This post by Roger Magnuson on Powerline explains it 1000X better than I can:

http://www.powerlineblog.com/archives/2012/11/roger-magnuson-thoughts-on-the-debacle.php

John,

For what it’s worth, a few thoughts on the debacle.

As I mentioned in our intermittent club pub conversations on the subject of Moderate Mitt, I never thought he would have any real chance of beating the worst president imaginable. I never thought otherwise at any stage of the campaign.

While I respected your always incredibly informed political acumen, the simple truth for me is that wets never win. Never.
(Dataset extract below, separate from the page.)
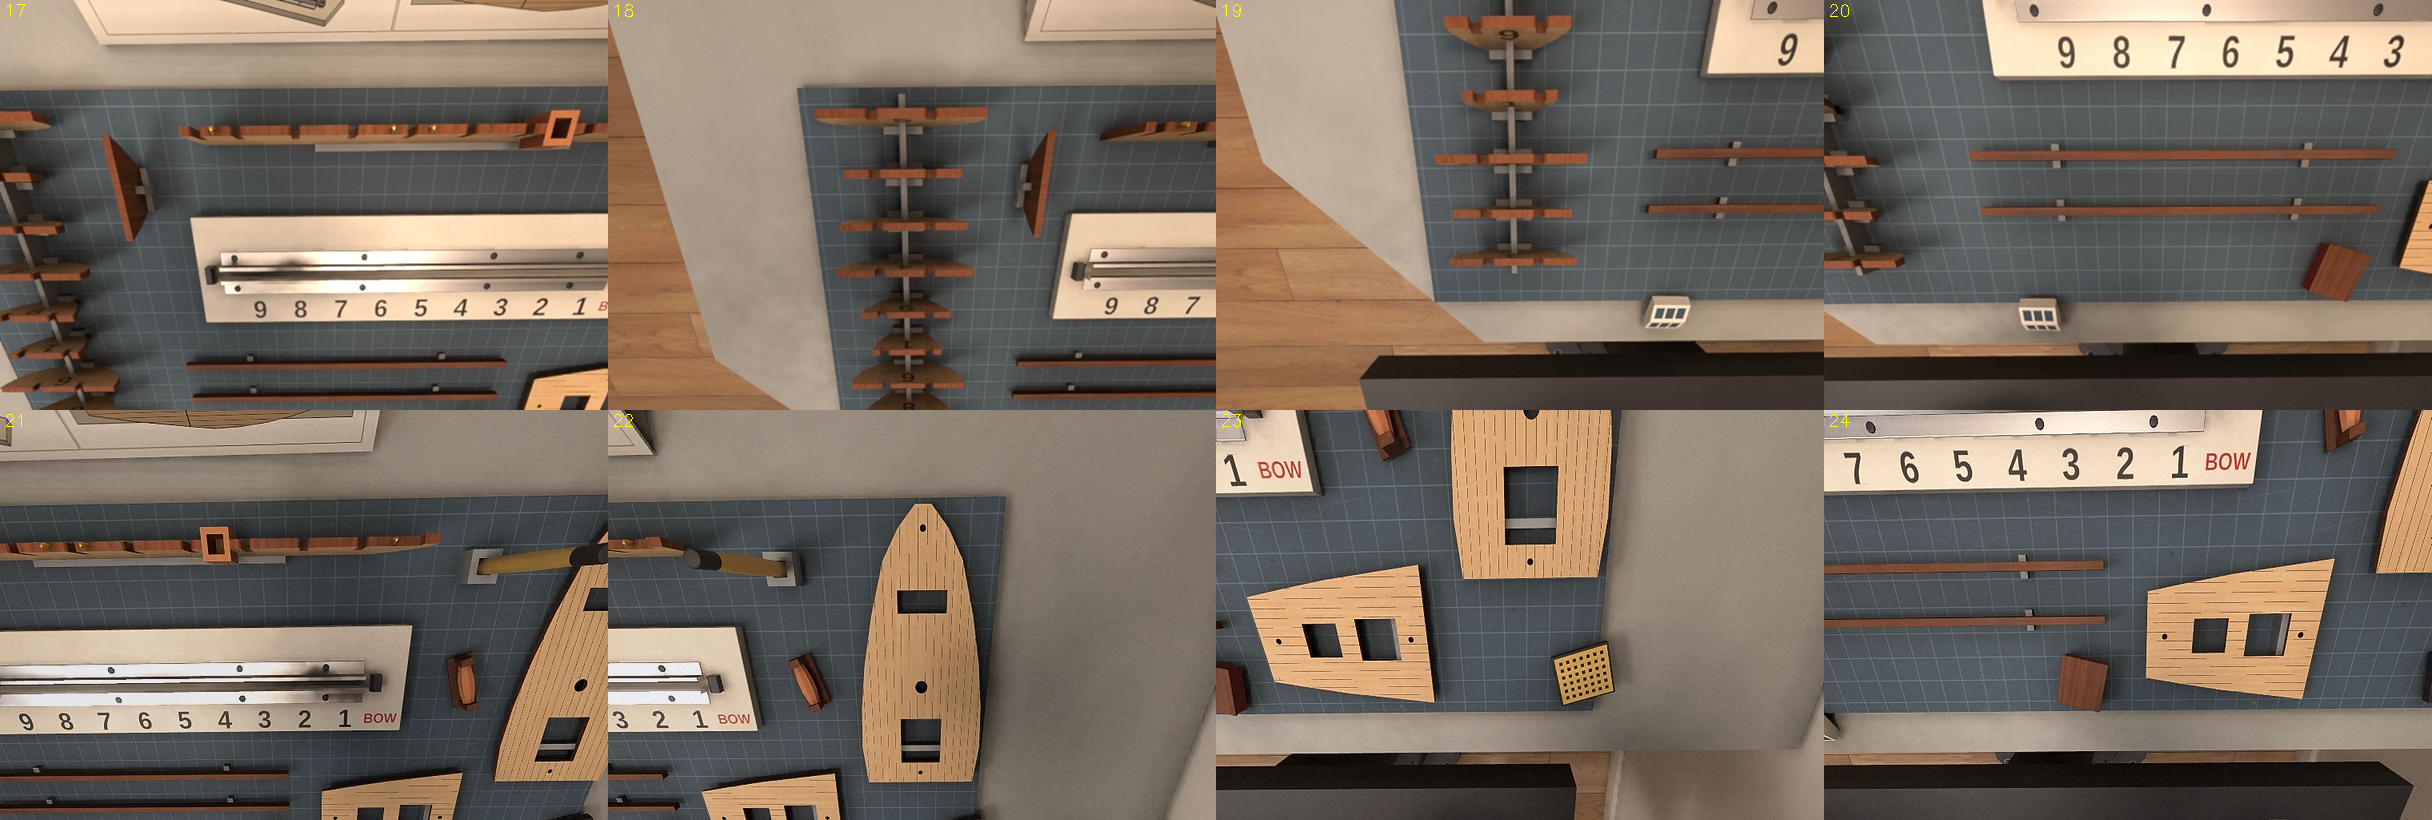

Or as I mentioned to Herman Cain in LA a few months back, you never beat a demagogic vision with no vision.

Put another way, if I tried high profile cases using consultants like Stuart Stevens, I would spend boatloads of my clients’ money, and end up lamenting that it seemed impossible to lose because we had such great arguments, and ultimately blame the stupid fact finders and the demographics of the jury and their “baggage.” We’ve both seen our share of big firm litigators in that mode, haven’t we, thankfully usually on the other side.

I only know one way to win these arguments: by putting overwhelming intellectual, moral and affective pressure on the other side until my metaphors imprison and prevail. Get the theory and attack and define relentlessly, albeit of course with charm. :)

My almost visceral reaction to a relatively smart and decent guy was his manifest propensity to lose the unlosable.

Demographics? They haven’t changed much since the 2010 shellacking of the Democrats, ditto the so-called tipping point or 47 per cent.

What happened is in my view less complicated.

1) Romney let himself get defined early in the same brutal way we would define a litigation adversary early and often. The definition largely stuck and there was no early response, and no aggressive defining of an opponent who was a walking, talking incredibly rich target.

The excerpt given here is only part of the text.